Retail giant Home Depot (HD) has been swept lower by the recent bout of broad-market volatility, but the stock’s chart is suggesting that a bottom -- and a possible buying opportunity -- may soon be in place for the blue chip, says Elizabeth Harrow of Schaeffer’s Research.
Thanks to the confluence of a significantly supportive moving average, a bullish continuation pattern, and a psychological boost from some key round-number returns, HD may soon be due to resume its longer-term uptrend.
First, we have the stock's 200-day moving average, currently located around $170.69.
Data from Schaeffer’s Senior Quantitative Analyst Rocky White shows that on the seven prior occasions where HD has staged comparable pullbacks to this trendline in the course of a broader uptrend, the stock has been higher 71% of the time five days later, and 67% of the time after a month. The equity's average returns over those time frames following a 200-day test are 1.70% and 3.11%, respectively.
The positive slant of HD’s previous 200-day tests is further reinforced by the fact that a separate study by White showed that this widely followed moving average has been one of the most effective technical indicators over the past 12 months. Based on signals from S&P 500 component stocks, the 200-day moving average has delivered some of the strongest average and median returns over the following month (second only to the 50-day trendline).

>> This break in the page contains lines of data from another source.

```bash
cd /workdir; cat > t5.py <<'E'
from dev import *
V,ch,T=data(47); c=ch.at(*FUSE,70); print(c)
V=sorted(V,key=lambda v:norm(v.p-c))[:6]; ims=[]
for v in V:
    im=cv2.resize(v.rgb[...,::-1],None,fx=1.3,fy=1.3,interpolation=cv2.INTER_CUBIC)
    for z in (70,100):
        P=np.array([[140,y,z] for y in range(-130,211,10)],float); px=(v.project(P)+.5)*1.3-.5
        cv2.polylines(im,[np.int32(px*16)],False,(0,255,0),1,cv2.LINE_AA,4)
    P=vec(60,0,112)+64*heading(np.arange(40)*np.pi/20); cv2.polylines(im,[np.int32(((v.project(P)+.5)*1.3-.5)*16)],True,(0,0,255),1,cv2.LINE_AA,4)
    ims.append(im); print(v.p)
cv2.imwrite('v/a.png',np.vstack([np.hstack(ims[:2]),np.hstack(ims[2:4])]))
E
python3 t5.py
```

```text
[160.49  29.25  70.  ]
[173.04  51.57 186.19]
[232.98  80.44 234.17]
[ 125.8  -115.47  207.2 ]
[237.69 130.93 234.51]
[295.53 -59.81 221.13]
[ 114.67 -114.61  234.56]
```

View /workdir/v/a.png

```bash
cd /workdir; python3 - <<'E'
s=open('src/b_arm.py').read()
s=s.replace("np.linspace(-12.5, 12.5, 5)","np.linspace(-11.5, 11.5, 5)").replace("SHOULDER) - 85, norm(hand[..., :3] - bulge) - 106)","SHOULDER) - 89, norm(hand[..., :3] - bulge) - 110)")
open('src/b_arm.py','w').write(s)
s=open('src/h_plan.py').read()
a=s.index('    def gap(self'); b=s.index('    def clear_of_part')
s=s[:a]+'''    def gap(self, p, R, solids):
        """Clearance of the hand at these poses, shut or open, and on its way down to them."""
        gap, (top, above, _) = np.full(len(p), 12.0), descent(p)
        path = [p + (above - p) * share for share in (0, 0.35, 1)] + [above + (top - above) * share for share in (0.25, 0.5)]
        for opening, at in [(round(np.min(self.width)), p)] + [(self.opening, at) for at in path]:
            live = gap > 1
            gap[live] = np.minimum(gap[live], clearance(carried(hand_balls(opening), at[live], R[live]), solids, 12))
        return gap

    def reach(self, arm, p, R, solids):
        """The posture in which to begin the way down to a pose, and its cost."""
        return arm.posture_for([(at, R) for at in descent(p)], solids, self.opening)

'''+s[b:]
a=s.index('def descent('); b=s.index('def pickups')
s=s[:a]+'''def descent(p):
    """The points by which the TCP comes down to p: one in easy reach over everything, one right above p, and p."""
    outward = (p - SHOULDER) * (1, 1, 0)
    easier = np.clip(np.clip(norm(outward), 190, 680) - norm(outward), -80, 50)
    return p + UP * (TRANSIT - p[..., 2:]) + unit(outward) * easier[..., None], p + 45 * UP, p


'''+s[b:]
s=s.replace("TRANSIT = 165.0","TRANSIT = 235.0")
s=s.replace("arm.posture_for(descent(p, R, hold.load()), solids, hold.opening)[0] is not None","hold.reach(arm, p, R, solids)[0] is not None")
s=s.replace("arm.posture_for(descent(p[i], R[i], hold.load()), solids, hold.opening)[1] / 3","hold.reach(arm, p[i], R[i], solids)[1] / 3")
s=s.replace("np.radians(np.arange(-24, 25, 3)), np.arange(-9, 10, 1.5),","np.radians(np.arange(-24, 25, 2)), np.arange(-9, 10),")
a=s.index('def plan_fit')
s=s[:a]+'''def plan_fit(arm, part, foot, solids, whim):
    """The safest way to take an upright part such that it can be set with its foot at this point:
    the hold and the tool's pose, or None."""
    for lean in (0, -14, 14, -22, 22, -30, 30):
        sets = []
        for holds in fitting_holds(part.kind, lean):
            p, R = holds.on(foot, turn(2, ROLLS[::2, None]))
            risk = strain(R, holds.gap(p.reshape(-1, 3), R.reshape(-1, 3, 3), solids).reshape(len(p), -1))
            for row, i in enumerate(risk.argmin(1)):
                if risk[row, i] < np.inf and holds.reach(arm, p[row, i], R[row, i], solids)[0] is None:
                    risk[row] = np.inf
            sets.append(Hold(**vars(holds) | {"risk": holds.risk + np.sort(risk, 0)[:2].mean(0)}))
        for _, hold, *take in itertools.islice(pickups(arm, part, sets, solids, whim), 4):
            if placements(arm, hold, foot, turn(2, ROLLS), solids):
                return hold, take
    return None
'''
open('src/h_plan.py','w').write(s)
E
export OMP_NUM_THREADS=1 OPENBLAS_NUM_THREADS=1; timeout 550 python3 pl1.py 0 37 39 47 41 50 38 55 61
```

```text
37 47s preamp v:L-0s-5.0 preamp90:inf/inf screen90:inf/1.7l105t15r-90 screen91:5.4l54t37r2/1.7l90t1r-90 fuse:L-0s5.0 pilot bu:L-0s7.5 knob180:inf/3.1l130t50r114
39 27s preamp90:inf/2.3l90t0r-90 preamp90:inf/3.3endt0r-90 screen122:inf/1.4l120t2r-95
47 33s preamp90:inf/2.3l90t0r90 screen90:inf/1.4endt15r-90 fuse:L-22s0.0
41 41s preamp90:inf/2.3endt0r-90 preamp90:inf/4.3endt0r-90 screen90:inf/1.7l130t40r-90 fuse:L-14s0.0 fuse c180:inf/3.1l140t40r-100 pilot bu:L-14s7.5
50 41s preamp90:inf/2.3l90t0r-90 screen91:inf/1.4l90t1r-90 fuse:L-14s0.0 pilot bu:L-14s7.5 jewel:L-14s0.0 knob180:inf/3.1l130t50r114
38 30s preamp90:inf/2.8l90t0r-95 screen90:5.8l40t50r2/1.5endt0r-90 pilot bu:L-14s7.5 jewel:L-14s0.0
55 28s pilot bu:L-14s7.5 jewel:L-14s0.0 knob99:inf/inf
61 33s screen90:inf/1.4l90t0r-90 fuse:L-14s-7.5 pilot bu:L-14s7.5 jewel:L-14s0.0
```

Plus, HD appears to be nearing the apex of a falling wedge pattern, which often precedes a continuation of the prevailing uptrend.
Traders looking for confirmation that the stock is set for another leg higher will want to watch for a daily close above the upper rail of this chart formation, which is currently situated around $176 -- just above $175.91, which marks a 50% retracement of the rally from the July 2017 closing low to the late-January closing high.
Even if we do see continued day-to-day volatility in the short term -- which could potentially hinder what appears to be an imminent technical breakout from this Dow component -- strong support appears to be in place around the $170.50 region.
This area marked intraday lows on April 2 and April 4, and it roughly coincides with a 10% year-to-date decline for HD. The site of this “round-number return” could continue to hold up a floor going forward, which could create opportunities for traders to capitalize on the combination of strong technical support and heightened volatility by selling short put spreads.